P53D-03:
Chemical pathway analysis of the Martian atmosphere: The formation and destruction of ozone

Friday, 19 December 2014: 2:15 PM
Christohper Boxe1, Joachim Stock2, Ralph Lehmann3, Lee Grenfell4, A. Patzer5, Heike Rauer4,5 and Yuk L Yung6, (1)CUNY Graduate Center, Chemistry Division, Earth and Environmental Science Division,, Manhattan, NY, United States, (2)Instituto de Astrofísica de Andalucía-CSIC Glorieta de la Astronomía, Granada, Spain, (3)Alfred-Wegener-Institut Helmholtz-Zentrum fur Polar- und Meeresforschung, Bremerhaven, Germany, (4)Institut fur Planetenforschung, Deutsches Zentrum fur Luft- und Raumfahrt, Berlin, Germany, (5)Zentrum fur Astronomie und Astrophysik, Berlin, Germany, (6)California Institute of Technology, Pasadena, CA, United States
Abstract:
Ozone is a species of major importance in the Martian atmosphere e.g. since it is involved in the stabilization of Mars' major atmospheric constituent carbon dioxide. Below XX km altitude, ozone acts as an atomic oxygen source, which is produced by photolysis and oxidizes carbon monoxide via catalytic cycles involving odd hydrogen (HO$_x$=H+OH+HO$_2$). Originating mainly from H$_2$O photolysis, odd hydrogen destroys ozone resulting in the observed anti-correlation between water vapor and ozone. Compared with species from the HO$_x$-family, ozone is relatively easy to detect by e.g. UV spectroscopy or IR heterodyne spectroscopy. Similar to carbon dioxide, the concentration of ozone can be critically influenced by chemical trace species acting as catalysts in chemical pathways. The identification of such chemical pathways in complex reaction networks and the quantification of their contribution is in general challenging. Therefore, we use an automated computer algorithm (PAP - Pathway Analysis Program), which is specifically designed to address such problems.
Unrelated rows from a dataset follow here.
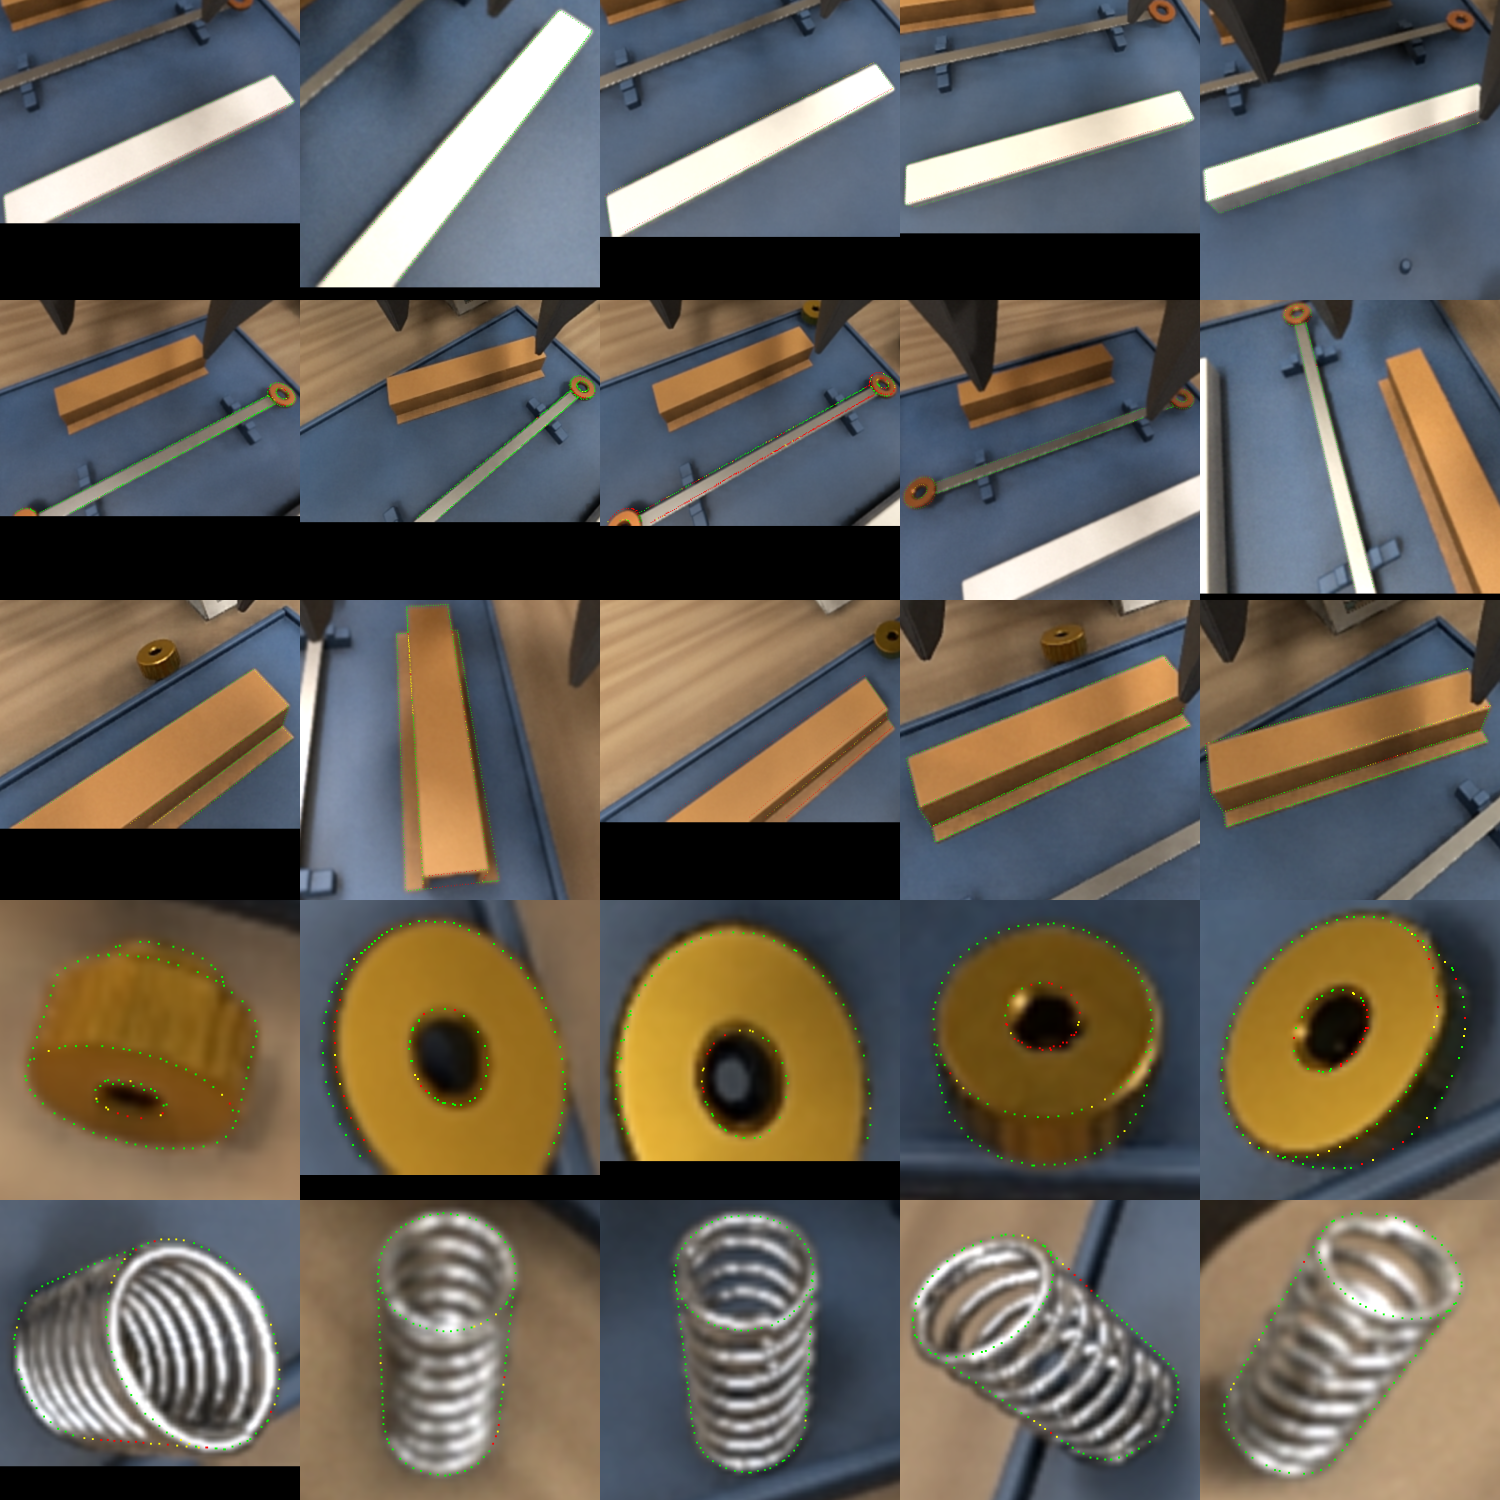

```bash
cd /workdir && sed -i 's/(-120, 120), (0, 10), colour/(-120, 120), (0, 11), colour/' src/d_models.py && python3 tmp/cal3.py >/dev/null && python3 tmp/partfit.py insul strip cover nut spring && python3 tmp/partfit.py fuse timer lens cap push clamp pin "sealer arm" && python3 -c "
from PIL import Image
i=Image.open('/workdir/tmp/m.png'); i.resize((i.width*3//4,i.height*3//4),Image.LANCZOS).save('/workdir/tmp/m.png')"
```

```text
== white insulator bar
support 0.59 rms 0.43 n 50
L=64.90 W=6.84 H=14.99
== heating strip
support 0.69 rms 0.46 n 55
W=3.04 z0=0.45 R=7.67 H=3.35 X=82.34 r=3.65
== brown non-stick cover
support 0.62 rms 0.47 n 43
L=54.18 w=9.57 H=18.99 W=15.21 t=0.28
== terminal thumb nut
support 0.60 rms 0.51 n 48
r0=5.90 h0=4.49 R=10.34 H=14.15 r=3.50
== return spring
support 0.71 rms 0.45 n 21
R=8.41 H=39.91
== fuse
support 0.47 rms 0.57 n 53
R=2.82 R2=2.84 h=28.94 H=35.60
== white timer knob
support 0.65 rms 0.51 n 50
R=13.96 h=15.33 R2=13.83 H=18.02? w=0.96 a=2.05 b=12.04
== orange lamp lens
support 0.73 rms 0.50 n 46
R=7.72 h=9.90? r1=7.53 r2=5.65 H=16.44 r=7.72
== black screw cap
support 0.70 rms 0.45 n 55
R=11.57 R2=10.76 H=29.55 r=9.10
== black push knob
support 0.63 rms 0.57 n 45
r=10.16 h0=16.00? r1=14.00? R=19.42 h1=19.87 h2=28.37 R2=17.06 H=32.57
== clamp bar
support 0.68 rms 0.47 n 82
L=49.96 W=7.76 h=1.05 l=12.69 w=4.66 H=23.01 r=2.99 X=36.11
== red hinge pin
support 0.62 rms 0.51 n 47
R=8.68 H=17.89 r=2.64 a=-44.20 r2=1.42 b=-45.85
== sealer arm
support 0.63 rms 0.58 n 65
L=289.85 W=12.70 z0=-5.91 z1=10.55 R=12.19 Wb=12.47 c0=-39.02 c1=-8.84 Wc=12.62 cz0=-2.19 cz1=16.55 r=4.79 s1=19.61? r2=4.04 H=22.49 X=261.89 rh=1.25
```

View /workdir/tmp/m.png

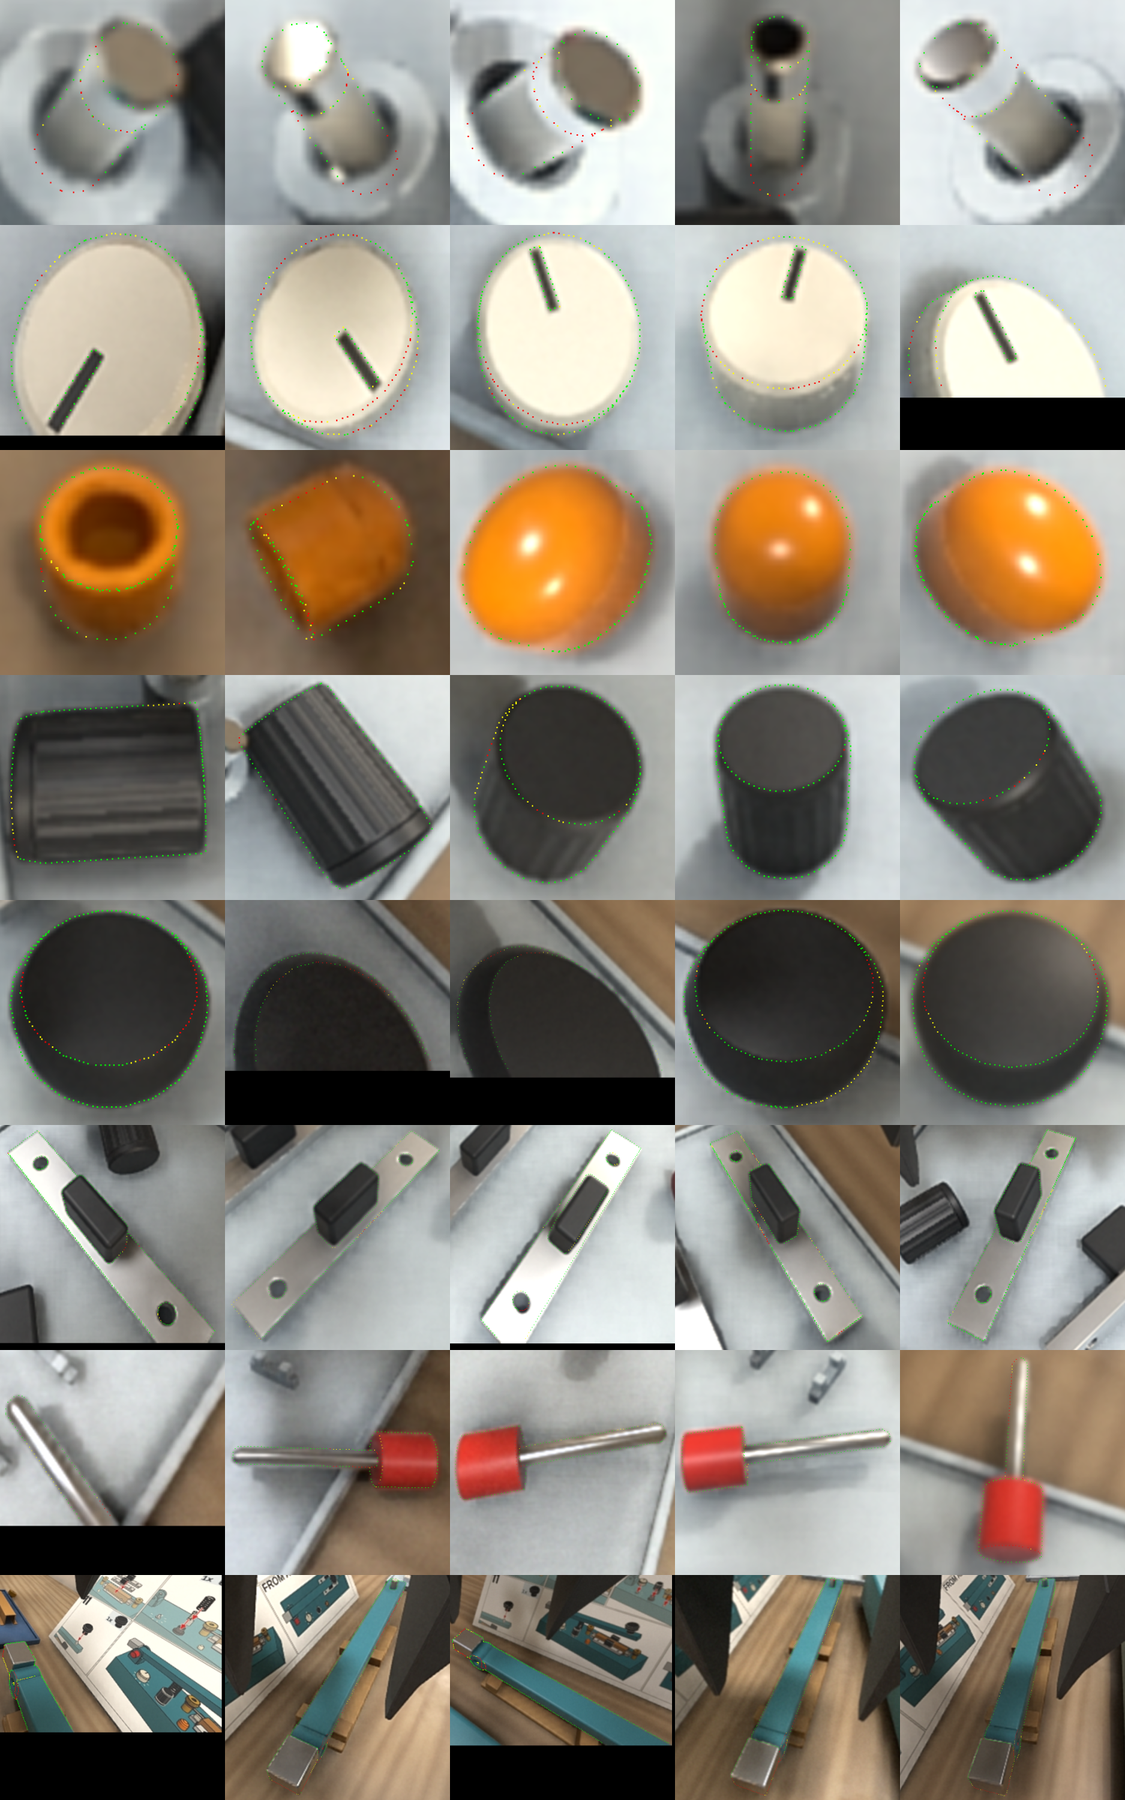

In this work, we apply the PAP-algorithm to the results of the newly updated JPL/Caltech photochemical column model of the Martian atmosphere in order to investigate the Martian atmospheric ozone photochemistry. The efficiencies of individual ozone formation and destruction pathways are calculated for different atmospheric heights, by applying the algorithm to each vertical layer of the column model in turn.

The results of our investigations suggest that ozone is primarily produced by a Chapman-like mechanism, whereby atomic oxygen is produced by carbon dioxide photolysis instead of molecular oxygen photolysis. In the ozone layer at approximately 40 km altitude, ozone formation is chiefly dominated by a chemical pathway where atomic oxygen is supplied by vertical transport. Ozone consumption pathways involving ozone photolysis are most efficient except for a layer around 40 km altitude where the reaction between ozone and atomic hydrogen become more important. These findings are of particular importance to understand the dominating processes in Martian chemistry also in view of more complex modelling approaches.